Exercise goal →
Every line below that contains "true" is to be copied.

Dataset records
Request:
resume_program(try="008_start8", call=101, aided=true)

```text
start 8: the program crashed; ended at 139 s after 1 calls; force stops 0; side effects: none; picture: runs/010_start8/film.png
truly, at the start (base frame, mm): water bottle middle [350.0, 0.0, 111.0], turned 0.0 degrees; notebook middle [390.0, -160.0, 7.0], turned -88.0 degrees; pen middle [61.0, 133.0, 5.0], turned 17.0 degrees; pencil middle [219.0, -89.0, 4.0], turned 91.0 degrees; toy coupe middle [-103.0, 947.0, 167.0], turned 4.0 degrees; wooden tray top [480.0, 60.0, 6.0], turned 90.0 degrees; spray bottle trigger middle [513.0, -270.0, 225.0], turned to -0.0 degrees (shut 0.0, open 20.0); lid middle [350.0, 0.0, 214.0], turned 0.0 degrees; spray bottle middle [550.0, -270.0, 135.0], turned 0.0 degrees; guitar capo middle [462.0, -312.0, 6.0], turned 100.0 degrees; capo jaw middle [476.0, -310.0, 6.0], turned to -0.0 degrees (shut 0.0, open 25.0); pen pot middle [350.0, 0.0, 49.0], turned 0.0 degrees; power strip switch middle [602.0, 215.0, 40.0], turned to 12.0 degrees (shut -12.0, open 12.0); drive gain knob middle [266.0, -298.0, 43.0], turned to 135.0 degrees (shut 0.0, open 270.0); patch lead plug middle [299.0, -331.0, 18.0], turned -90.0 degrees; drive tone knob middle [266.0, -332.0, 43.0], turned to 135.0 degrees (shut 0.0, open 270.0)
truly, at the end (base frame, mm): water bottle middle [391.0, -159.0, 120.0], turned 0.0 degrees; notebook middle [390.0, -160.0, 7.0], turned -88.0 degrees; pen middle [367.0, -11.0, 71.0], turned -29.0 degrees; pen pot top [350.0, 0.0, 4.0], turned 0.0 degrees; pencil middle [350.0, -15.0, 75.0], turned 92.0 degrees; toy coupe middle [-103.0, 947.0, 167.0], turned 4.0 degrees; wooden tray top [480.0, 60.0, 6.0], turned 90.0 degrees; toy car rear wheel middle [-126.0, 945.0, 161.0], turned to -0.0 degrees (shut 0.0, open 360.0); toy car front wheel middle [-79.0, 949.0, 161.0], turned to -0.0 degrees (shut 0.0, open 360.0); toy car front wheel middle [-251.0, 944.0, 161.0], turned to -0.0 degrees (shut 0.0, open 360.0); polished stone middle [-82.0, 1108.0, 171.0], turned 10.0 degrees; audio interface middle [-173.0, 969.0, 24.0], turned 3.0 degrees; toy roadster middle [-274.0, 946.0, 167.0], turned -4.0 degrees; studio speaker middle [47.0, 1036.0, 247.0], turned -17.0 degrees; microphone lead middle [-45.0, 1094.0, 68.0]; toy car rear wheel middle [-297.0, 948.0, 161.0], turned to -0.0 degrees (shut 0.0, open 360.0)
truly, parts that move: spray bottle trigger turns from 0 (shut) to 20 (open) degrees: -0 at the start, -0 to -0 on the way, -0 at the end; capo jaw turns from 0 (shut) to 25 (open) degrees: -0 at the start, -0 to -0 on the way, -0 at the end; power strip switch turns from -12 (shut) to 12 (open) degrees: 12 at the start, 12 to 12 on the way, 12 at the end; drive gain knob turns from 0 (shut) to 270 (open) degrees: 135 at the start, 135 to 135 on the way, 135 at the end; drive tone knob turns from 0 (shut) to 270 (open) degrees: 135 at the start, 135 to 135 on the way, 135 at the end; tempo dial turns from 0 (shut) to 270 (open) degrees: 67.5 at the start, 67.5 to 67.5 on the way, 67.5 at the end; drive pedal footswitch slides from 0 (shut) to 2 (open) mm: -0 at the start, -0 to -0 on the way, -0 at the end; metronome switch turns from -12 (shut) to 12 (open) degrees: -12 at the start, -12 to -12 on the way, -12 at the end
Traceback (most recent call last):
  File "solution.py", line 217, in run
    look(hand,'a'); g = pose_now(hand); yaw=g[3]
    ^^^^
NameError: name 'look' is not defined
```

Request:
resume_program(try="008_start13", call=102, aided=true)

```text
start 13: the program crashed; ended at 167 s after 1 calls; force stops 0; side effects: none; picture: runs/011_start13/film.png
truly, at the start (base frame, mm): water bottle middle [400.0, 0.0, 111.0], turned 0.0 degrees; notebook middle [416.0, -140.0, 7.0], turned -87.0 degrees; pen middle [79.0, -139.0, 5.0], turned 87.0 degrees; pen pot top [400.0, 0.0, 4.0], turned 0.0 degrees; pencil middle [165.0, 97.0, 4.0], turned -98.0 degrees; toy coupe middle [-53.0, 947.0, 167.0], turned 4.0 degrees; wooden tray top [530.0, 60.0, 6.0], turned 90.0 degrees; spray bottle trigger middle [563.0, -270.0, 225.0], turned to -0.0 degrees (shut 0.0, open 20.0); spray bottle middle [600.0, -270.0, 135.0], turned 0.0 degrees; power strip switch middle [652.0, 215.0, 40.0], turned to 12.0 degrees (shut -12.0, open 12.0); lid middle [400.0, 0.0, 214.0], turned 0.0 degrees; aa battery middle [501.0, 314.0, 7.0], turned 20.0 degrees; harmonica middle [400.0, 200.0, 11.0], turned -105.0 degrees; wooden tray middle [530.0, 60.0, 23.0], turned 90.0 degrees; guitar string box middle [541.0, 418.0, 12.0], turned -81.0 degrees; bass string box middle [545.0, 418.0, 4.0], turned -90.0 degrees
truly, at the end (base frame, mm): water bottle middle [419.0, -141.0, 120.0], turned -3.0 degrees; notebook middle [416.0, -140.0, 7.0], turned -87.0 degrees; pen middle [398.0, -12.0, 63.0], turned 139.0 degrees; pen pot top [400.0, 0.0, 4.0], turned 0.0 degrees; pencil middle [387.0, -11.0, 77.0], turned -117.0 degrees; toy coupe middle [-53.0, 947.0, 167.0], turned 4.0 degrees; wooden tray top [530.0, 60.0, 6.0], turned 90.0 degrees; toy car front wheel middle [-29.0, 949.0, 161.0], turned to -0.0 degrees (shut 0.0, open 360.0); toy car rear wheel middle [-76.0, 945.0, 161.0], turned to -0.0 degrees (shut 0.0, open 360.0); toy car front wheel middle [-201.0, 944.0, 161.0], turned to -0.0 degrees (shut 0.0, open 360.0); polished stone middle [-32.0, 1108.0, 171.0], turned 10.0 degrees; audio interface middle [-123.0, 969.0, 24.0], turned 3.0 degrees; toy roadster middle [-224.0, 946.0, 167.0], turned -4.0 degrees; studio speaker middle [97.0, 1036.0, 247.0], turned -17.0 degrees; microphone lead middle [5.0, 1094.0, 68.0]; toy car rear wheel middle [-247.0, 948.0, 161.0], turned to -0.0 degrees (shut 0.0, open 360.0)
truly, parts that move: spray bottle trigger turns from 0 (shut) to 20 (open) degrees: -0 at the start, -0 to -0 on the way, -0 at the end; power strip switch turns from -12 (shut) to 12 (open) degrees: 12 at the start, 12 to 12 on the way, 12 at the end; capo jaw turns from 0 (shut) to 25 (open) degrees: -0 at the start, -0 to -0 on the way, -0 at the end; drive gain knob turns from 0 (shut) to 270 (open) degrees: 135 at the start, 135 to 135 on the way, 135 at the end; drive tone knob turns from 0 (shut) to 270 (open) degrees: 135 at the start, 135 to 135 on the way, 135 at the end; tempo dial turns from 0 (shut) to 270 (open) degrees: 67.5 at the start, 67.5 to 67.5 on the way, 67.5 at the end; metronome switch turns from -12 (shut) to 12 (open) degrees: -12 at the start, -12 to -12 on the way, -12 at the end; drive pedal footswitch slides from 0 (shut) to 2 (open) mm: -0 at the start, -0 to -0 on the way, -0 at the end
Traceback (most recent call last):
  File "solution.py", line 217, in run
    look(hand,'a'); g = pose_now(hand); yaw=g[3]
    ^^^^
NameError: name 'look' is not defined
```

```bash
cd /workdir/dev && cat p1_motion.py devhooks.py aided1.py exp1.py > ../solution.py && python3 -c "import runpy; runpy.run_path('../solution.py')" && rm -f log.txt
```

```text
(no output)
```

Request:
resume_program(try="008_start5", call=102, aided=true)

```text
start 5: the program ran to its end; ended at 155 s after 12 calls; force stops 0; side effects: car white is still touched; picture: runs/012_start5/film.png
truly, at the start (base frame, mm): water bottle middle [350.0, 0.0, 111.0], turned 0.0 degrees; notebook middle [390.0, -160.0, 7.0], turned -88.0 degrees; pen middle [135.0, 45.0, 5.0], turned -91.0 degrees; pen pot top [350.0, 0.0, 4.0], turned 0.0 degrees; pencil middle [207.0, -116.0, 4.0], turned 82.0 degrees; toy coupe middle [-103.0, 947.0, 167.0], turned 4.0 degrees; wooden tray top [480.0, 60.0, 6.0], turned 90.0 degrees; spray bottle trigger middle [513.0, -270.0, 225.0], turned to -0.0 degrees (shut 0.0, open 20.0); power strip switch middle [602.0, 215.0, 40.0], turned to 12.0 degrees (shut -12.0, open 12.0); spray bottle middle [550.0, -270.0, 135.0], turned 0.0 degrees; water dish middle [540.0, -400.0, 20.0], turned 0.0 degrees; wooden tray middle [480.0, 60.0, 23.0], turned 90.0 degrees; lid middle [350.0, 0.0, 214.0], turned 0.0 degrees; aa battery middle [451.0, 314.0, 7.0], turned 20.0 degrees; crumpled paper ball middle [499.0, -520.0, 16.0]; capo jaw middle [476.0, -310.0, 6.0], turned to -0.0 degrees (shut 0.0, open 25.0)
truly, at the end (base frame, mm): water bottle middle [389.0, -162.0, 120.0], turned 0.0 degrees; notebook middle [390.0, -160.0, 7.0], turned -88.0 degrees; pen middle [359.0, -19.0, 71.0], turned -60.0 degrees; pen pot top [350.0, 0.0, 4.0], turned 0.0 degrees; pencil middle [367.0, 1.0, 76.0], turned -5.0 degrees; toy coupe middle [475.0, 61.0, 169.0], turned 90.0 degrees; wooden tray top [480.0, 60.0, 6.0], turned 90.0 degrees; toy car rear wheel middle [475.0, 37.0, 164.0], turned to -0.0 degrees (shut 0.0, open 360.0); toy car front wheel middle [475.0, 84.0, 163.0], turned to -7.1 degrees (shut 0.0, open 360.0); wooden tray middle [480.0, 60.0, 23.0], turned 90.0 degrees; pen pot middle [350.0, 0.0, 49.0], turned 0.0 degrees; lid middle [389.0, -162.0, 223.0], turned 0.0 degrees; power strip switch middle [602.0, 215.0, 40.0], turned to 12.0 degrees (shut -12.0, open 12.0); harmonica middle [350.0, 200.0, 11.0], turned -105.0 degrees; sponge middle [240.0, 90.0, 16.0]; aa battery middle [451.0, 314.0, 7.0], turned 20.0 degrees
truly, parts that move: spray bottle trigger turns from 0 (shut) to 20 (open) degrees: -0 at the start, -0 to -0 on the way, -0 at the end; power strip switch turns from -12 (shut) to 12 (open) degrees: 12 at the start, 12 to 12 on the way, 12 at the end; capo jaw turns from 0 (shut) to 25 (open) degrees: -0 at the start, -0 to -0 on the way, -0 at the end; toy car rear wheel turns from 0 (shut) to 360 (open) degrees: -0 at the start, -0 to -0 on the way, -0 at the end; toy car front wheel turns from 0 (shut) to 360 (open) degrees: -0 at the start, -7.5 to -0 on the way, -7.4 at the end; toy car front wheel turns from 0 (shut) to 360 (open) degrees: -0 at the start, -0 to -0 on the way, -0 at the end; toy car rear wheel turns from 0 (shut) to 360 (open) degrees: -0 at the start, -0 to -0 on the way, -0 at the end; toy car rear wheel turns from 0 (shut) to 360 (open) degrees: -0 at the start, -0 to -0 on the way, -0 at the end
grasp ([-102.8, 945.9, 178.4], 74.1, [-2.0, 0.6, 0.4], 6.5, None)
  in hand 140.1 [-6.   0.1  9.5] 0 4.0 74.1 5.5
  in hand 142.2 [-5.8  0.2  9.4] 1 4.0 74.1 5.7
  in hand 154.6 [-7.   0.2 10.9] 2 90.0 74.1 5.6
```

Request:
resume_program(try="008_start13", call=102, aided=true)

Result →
resume_program(try="008_start8", call=101, aided=true)
resume_program(try="008_start13", call=102, aided=true)
resume_program(try="008_start5", call=102, aided=true)
resume_program(try="008_start13", call=102, aided=true)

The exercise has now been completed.